То, что издали могло показаться скалой, причудливо обработанной ветрами, вблизи стало невероятной, невиданной высоты каменной статуей. Хотя вряд ли: в статуе не было ничего человеческого, кроме самого отдаленного сходства с человеческой фигурой. Исполинская горбатая тень упала на палубу и Гарран невольно поежился.
Впереди, на небольшом скалистом островке, возвышался до самого неба каменный исполин. У его изуродованных временем ступней пенились зеленые волны, ветер посвистывал в щелях частично осыпавшейся кладки. Подобие головы было пробито насквозь, оттуда, с самого верха, несся птичий гомон: возможно, там нашли себе приют крылатые морские скитальцы.
- Весла в воду! Поворачивать влево! - раздался зычный голос, прозвучавший неестественно громко: Эхнар вовремя вспомнил о корабле, рисковавшем столкнуться с каменным истуканом. И будто прошло наваждение: над палубой пронесся вздох облегчения, застучал сигнальный барабан и рулевой Эммах отдал короткую команду. Со скрежетом повернулся руль; "Альбатрос" слегка зарылся носом в воду, и начал разворачиваться.
- Это маяк, - сказал Ом Эро. - По крайней мере, ничем другим это не может быть.
- Возможно, - кивнул Гарран. - Я никогда не слышал о подобных маяках. Но я не слышал и о "народах моря".
* * *
Обогнув высокий скалистый мыс, "Альбатрос" вошел в узкую горловину пролива. С обеих сторон над палубой нависали крутые утесы, и крики потревоженных птиц эхом отражались от темных громад.
Несколько взмахов весел - и корабль оказался в гавани.
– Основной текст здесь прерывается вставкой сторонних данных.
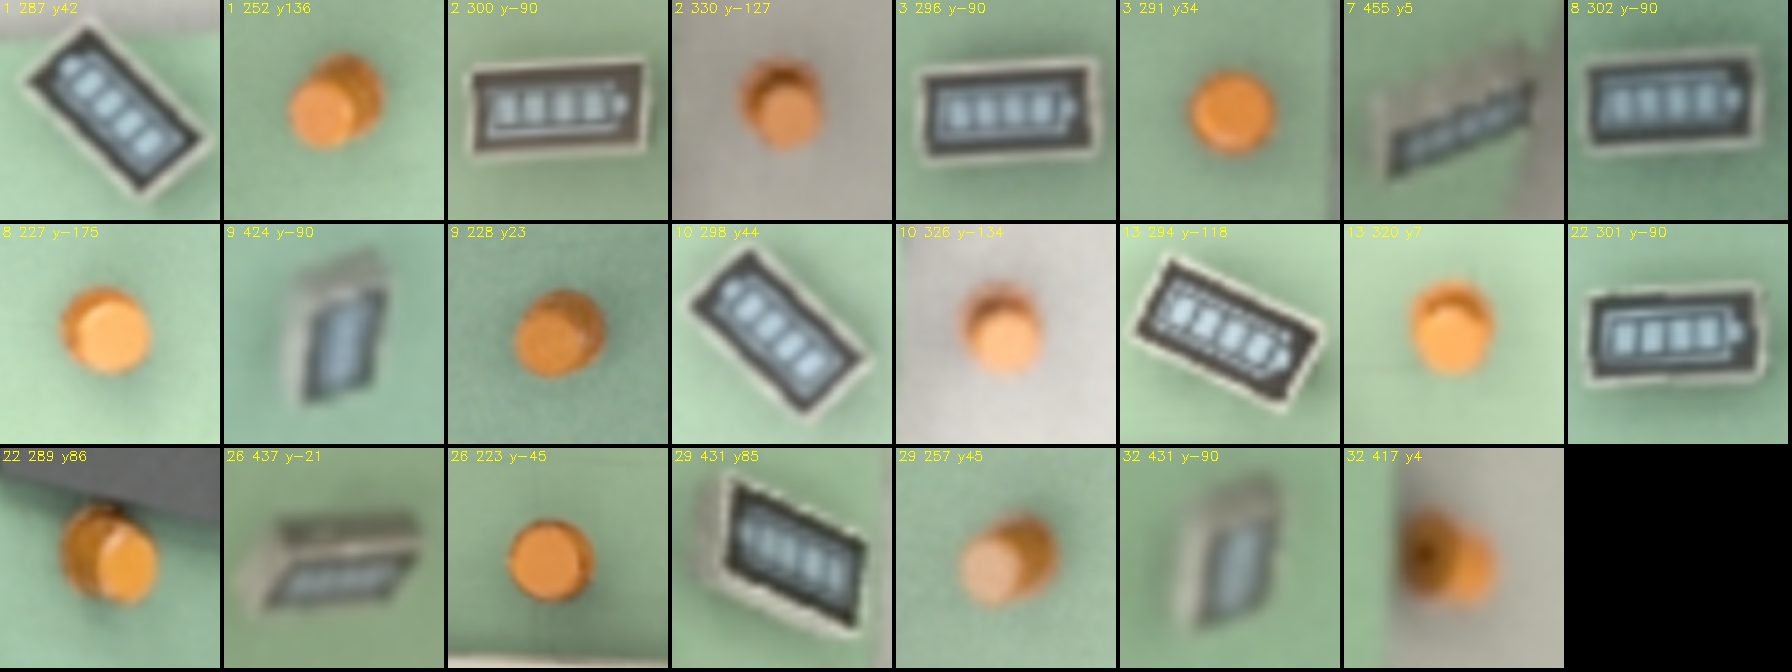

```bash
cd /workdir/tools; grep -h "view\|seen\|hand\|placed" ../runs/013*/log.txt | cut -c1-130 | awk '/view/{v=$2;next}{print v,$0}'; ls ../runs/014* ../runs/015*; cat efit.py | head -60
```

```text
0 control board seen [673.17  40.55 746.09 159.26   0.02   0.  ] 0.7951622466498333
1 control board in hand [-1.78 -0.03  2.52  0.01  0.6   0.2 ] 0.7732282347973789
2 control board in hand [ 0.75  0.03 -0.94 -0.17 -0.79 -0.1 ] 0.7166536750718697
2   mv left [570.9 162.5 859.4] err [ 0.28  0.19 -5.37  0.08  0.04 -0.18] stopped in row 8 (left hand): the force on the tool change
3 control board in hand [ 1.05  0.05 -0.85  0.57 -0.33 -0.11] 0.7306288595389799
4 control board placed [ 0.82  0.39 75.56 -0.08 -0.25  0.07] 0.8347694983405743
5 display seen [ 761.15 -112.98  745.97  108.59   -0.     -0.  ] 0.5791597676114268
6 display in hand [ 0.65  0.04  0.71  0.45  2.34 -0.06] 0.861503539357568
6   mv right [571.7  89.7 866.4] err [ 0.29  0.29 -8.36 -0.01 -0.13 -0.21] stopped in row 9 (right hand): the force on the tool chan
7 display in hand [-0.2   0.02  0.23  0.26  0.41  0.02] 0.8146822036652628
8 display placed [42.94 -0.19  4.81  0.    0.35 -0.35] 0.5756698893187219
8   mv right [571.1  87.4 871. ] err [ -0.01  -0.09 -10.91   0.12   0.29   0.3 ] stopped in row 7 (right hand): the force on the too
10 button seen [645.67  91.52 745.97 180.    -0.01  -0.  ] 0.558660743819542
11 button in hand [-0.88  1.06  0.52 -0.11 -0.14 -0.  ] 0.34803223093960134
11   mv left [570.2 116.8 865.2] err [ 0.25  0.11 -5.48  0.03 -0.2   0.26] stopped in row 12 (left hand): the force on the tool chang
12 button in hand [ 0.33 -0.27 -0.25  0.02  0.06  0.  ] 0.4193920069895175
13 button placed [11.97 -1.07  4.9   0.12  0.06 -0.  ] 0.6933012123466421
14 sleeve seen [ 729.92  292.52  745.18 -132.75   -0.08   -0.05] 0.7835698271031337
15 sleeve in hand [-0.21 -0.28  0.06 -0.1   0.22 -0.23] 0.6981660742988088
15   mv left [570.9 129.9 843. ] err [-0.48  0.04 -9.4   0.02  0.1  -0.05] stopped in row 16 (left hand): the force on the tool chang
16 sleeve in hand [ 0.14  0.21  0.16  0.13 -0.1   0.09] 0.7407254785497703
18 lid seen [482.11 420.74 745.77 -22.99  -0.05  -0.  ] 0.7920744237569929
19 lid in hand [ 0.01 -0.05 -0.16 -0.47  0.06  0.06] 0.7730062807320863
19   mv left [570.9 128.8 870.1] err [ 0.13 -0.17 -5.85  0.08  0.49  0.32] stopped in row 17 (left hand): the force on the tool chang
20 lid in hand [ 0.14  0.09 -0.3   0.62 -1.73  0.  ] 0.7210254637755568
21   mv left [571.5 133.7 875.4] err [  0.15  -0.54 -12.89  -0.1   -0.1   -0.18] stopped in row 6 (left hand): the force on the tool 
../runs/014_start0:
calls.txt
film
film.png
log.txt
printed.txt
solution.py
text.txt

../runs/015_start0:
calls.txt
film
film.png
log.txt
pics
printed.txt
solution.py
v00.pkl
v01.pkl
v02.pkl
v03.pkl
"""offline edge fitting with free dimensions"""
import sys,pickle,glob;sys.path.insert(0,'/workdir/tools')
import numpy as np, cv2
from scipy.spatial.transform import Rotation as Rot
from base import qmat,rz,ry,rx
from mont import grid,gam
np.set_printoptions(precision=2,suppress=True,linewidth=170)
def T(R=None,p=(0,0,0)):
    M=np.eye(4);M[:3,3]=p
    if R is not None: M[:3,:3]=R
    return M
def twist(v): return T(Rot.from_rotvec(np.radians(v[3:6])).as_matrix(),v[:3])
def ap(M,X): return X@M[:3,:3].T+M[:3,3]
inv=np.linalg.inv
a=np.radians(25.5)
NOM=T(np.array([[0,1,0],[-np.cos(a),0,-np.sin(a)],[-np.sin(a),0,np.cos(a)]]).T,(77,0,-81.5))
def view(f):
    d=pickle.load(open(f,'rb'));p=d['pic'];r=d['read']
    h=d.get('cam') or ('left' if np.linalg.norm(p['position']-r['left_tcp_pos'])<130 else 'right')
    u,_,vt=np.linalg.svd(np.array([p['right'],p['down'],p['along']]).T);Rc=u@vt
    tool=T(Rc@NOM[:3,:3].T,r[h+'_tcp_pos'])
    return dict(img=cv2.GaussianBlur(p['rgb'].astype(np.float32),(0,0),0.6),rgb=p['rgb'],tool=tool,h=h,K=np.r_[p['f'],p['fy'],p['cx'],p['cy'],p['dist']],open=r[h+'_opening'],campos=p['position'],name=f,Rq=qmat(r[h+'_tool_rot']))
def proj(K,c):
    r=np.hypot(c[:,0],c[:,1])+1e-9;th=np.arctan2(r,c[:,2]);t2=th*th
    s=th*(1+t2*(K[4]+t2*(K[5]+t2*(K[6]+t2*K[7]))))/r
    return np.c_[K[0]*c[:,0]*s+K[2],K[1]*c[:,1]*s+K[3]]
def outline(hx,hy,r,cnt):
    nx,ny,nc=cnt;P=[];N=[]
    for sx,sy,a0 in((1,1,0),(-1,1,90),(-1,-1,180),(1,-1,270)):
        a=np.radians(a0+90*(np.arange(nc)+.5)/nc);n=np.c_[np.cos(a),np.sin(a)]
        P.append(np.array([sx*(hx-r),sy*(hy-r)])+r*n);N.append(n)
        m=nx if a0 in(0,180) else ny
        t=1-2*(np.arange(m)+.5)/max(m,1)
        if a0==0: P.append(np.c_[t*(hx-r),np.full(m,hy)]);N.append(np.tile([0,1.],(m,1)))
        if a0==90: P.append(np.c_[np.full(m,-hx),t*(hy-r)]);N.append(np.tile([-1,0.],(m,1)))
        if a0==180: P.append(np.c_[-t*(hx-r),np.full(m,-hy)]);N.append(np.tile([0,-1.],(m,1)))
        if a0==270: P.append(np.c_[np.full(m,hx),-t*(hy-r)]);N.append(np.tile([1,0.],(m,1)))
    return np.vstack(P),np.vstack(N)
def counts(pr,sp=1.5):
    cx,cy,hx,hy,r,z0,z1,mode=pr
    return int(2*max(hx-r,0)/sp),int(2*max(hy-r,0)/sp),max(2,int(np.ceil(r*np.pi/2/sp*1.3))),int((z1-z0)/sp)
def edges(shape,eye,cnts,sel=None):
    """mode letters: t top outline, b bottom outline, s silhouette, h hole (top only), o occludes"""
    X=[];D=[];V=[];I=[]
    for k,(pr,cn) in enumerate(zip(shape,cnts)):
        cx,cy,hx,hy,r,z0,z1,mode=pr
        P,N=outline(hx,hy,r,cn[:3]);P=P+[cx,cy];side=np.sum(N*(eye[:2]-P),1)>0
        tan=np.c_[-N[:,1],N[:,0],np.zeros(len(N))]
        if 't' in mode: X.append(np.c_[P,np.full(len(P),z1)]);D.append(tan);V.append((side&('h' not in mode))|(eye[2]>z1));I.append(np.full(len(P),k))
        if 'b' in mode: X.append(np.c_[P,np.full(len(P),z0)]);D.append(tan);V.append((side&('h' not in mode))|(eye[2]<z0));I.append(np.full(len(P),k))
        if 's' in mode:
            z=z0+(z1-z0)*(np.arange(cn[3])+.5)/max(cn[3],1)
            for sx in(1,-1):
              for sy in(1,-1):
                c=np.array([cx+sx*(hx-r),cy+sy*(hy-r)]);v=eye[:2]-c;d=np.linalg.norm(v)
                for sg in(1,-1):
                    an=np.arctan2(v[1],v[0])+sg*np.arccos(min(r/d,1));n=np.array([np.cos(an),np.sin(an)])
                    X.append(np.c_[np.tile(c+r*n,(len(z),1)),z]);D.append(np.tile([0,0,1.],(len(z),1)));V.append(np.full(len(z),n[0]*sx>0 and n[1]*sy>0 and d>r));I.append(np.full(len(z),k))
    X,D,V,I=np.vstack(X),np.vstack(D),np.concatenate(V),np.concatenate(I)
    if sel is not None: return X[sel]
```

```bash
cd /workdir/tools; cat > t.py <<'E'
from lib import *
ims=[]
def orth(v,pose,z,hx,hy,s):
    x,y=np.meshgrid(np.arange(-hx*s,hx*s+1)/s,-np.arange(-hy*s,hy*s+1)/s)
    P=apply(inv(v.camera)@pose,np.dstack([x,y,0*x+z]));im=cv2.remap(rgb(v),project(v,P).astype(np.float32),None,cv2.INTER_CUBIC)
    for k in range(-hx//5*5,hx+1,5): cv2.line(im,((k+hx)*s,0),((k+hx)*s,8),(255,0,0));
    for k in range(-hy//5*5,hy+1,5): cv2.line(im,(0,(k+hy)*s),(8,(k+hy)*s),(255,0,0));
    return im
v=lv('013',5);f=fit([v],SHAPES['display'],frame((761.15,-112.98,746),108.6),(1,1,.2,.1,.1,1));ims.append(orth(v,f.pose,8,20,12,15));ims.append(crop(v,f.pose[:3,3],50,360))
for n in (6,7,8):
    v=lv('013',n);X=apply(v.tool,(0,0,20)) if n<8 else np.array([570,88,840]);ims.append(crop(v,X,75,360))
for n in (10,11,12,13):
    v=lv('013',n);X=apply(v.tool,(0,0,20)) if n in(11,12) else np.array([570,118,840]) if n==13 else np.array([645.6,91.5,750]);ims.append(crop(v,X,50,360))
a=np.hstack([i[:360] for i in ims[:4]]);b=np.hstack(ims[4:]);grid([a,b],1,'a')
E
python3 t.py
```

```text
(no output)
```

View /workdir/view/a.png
Светло-зеленая вода искрилась под солнцем. Огромная акватория была спокойной и гладкой, лишь в дальнем ее конце над водой возвышались выбеленные временем ребра кораблей. То, что издалека могло показаться отвесными скалами, на самом деле оказалось руинами грандиозной крепости с вынесенными к самой воде полукруглыми бастионами. Неровные, обвалившиеся зубцы крепостных стен отражались в воде, а дальше, вверх по уступам, громоздилась каменная громада полуразрушенного дворца. Дворец состоял из множества разновеликих зданий, прилепившихся друг к другу, черные провалы окон были разбросаны там и сям в таком беспорядке, словно дворец сооружался безо всякого плана.
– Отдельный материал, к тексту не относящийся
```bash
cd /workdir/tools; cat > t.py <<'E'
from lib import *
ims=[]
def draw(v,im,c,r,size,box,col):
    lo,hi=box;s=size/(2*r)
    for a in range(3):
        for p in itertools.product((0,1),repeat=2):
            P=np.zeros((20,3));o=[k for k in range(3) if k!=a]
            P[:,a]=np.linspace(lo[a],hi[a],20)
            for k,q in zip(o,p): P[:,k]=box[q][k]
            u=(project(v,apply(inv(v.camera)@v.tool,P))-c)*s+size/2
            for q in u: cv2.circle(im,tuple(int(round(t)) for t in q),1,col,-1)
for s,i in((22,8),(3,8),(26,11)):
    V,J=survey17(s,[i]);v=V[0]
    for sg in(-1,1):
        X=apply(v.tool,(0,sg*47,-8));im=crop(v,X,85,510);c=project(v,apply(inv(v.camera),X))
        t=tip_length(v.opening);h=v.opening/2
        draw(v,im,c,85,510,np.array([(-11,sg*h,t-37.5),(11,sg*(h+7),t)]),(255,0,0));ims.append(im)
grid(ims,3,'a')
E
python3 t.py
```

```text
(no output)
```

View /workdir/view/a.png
Возможно, его строили несколько поколений людей и первоначальный план был забыт или отброшен за ненадобностью.
- Это царский дворец, - вполголоса сказал Ом Эро. - Говорили, что в нем тысячи комнат, и чтобы ходить по ним, нужны были проводники.
Четверо моряков на носу и на корме непрерывно промеряли дно; корабль медленно двигался к берегу - к каменным осыпям, которые некогда, вероятно, служили причалами.
Гарран приказал бросить якоря на некотором расстоянии от берега.
- Полусотню на берег. Неполное вооружение, - скомандовал он Эхнару. Потом кивнул Храму и, когда ординарец приблизился, сказал: - Ты тоже сойдешь. Смотри внимательно. Я не хочу чтобы мы попали в новую ловушку.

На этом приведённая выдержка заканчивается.